The following snippet now passes:

for model_name in ('inception_v3', 'vgg11', 'vgg13'):
    getattr(models, model_name)(pretrained=True)


root = '/data/home/nicolashug/.cache/torch/hub/checkpoints/'
for filename in ('inception_v3_google-0cc3c7bd.pth', 'vgg11-8a719046.pth', 'vgg13-19584684.pth'):
    for device in ('cpu', 'cuda', 'cuda:0', 'cuda:1'):
        torch.load(root + filename, map_location=device)

The new weights have been generated and tested like so:

import torch
import torchvision
import torchvision.transforms as t
from torchvision import models
import torchvision.ops as ops

def get_available_classification_models():
    return [k for k, v in models.__dict__.items() if callable(v) and k[0].lower() == k[0] and k[0] != "_"]

all_classification_models = get_available_classification_models()
print(all_classification_models)


for model_name in all_classification_models:
    if model_name in ('mnasnet0_75', 'mnasnet1_3', 'shufflenet_v2_x1_5', 'shufflenet_v2_x2_0'):
        continue
    getattr(models, model_name)(pretrained=True)




from glob import glob
import io
from pickle import UnpicklingError

all_files = glob('/data/home/nicolashug/.cache/torch/hub/checkpoints/*.pth')
baddies = []
goodies = []

for filename in all_files:
    try:
        state_dict = torch.load(filename, map_location='cuda')
    except RuntimeError:
        baddies.append(filename)
    else:
        goodies.append(filename)

print("these files are OK:")
print(goodies)
print("these ones failed:")
print(baddies)


import hashlib
import os
import uuid

output_dir = '/data/home/nicolashug/new_models'
tmp_path = os.path.join(output_dir, 'blah')

for filename in baddies:
    model_name = '-'.join(filename.split('/')[-1].split('-')[:-1])
    model = torch.load(filename)
    torch.save(model, tmp_path)

    sha256_hash = hashlib.sha256()
    with open(tmp_path, "rb") as f:
        # Read and update hash string value in blocks of 4K
        for byte_block in iter(lambda: f.read(4096), b""):
            sha256_hash.update(byte_block)
        hh = sha256_hash.hexdigest()


    output_path = os.path.join(output_dir, model_name + "-" + str(hh[:8]) + ".pth")
    os.replace(tmp_path, output_path)


# Make sure they can be loaded now
for filename in glob(output_dir + '/*'):
    state_dict = torch.load(filename, map_location='cuda')
    
print("The newly updated weights don't fail anymore")
print(f"They are located in {output_dir}")

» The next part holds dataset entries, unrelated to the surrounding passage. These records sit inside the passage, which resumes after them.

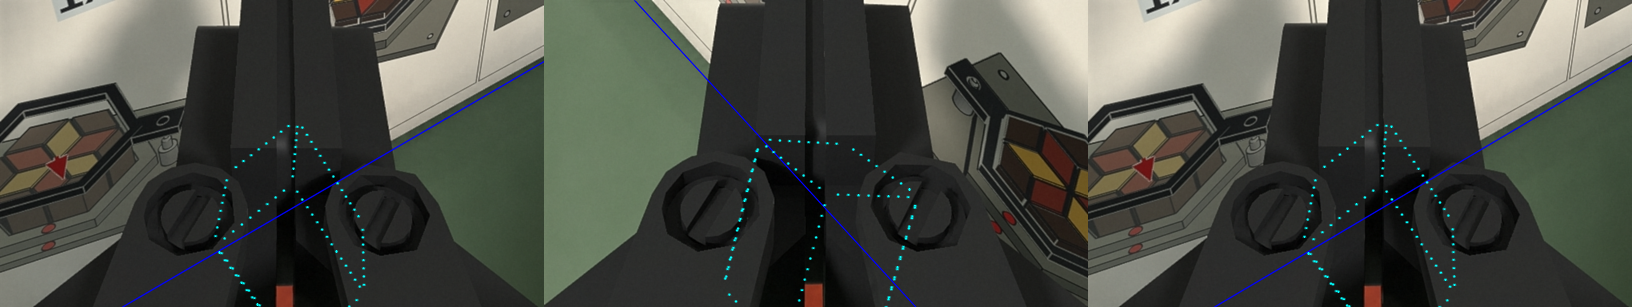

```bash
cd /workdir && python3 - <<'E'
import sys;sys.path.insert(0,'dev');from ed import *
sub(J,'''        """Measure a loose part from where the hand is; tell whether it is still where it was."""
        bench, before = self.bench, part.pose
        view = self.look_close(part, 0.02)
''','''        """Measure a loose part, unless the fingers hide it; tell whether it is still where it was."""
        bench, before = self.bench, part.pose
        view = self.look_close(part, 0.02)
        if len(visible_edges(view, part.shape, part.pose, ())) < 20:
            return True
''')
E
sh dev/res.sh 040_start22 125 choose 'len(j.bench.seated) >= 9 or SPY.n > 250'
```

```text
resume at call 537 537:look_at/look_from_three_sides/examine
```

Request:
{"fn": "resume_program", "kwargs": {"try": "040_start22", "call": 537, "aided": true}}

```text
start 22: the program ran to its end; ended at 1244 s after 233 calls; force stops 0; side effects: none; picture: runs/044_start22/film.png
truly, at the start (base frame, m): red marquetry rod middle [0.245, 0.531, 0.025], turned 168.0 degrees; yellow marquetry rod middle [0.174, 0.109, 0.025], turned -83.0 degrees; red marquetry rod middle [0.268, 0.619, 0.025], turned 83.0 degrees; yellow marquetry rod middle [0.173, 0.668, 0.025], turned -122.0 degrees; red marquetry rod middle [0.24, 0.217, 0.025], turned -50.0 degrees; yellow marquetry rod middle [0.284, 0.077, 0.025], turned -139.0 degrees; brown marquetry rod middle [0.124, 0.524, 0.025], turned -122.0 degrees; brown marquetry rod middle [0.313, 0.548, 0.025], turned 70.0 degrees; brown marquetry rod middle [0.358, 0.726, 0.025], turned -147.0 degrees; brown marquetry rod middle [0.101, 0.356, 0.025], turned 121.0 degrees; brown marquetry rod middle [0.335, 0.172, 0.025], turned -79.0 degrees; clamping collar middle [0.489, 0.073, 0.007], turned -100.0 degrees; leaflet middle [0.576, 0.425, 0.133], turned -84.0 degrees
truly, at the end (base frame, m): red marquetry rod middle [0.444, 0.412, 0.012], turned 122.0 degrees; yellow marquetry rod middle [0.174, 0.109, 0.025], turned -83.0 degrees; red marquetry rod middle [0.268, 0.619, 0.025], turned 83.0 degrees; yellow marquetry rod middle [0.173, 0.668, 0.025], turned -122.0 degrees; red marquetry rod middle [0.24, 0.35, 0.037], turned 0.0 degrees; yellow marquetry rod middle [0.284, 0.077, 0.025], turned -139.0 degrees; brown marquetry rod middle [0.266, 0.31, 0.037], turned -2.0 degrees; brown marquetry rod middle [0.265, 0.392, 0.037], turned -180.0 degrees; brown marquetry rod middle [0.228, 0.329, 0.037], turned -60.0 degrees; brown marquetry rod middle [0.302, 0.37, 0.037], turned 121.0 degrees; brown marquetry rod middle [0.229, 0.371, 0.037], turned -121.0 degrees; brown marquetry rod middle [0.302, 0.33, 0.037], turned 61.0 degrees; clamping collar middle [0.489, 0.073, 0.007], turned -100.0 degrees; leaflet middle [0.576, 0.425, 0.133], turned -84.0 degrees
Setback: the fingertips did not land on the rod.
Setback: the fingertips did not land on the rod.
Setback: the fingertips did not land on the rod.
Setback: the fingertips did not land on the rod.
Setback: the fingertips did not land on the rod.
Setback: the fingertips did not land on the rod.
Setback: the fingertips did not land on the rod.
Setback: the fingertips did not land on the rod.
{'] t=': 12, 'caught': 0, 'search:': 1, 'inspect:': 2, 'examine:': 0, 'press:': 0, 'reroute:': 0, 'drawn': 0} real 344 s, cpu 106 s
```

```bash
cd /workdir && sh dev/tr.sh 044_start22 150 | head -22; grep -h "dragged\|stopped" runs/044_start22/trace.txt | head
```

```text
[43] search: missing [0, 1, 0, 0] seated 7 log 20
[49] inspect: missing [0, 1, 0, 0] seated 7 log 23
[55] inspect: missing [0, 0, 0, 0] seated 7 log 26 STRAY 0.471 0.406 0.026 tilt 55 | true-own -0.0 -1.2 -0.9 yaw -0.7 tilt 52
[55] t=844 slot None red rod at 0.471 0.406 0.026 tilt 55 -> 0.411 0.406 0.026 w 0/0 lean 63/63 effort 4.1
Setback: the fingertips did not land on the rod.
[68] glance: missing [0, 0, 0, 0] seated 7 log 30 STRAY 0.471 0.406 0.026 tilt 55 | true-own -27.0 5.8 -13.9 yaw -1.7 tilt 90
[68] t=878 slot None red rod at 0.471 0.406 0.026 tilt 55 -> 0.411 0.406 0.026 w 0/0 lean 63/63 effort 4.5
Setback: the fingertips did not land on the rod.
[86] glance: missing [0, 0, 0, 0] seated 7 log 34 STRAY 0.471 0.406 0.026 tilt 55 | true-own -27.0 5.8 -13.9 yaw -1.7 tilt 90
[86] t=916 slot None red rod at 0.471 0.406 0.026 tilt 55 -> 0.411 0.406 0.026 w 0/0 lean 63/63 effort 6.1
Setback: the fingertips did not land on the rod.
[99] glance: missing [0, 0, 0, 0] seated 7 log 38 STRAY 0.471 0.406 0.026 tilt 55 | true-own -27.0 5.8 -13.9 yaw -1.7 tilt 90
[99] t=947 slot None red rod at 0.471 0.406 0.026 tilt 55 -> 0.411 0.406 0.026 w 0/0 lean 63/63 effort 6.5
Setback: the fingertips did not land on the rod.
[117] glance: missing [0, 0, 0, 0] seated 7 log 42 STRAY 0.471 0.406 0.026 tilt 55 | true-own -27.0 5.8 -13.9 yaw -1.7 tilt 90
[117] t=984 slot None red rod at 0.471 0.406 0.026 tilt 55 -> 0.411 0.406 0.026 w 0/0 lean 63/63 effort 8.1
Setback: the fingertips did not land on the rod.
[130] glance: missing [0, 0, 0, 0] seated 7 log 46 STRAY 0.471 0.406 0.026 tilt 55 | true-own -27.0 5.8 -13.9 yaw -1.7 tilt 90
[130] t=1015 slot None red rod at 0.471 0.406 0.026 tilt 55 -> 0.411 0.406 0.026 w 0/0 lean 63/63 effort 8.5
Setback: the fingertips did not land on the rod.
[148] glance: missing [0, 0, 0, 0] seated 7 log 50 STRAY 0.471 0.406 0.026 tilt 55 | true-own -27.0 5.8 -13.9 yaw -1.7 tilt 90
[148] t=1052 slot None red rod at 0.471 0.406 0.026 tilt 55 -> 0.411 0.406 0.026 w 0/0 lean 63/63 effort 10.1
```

# Also make sure the new dicts are the same as the old ones
for d1, d2 in zip(sorted(glob(output_dir + '/*')), sorted(baddies)):
    d1 = torch.load(d1)
    d2 = torch.load(d2)
    assert d1.keys() == d2.keys()
    for v1, v2 in zip(d1.values(), d2.values()):
        torch.testing.assert_allclose(v1, v2)

print("newly updated weights seem to be the same as the previous ones.")
print("all good")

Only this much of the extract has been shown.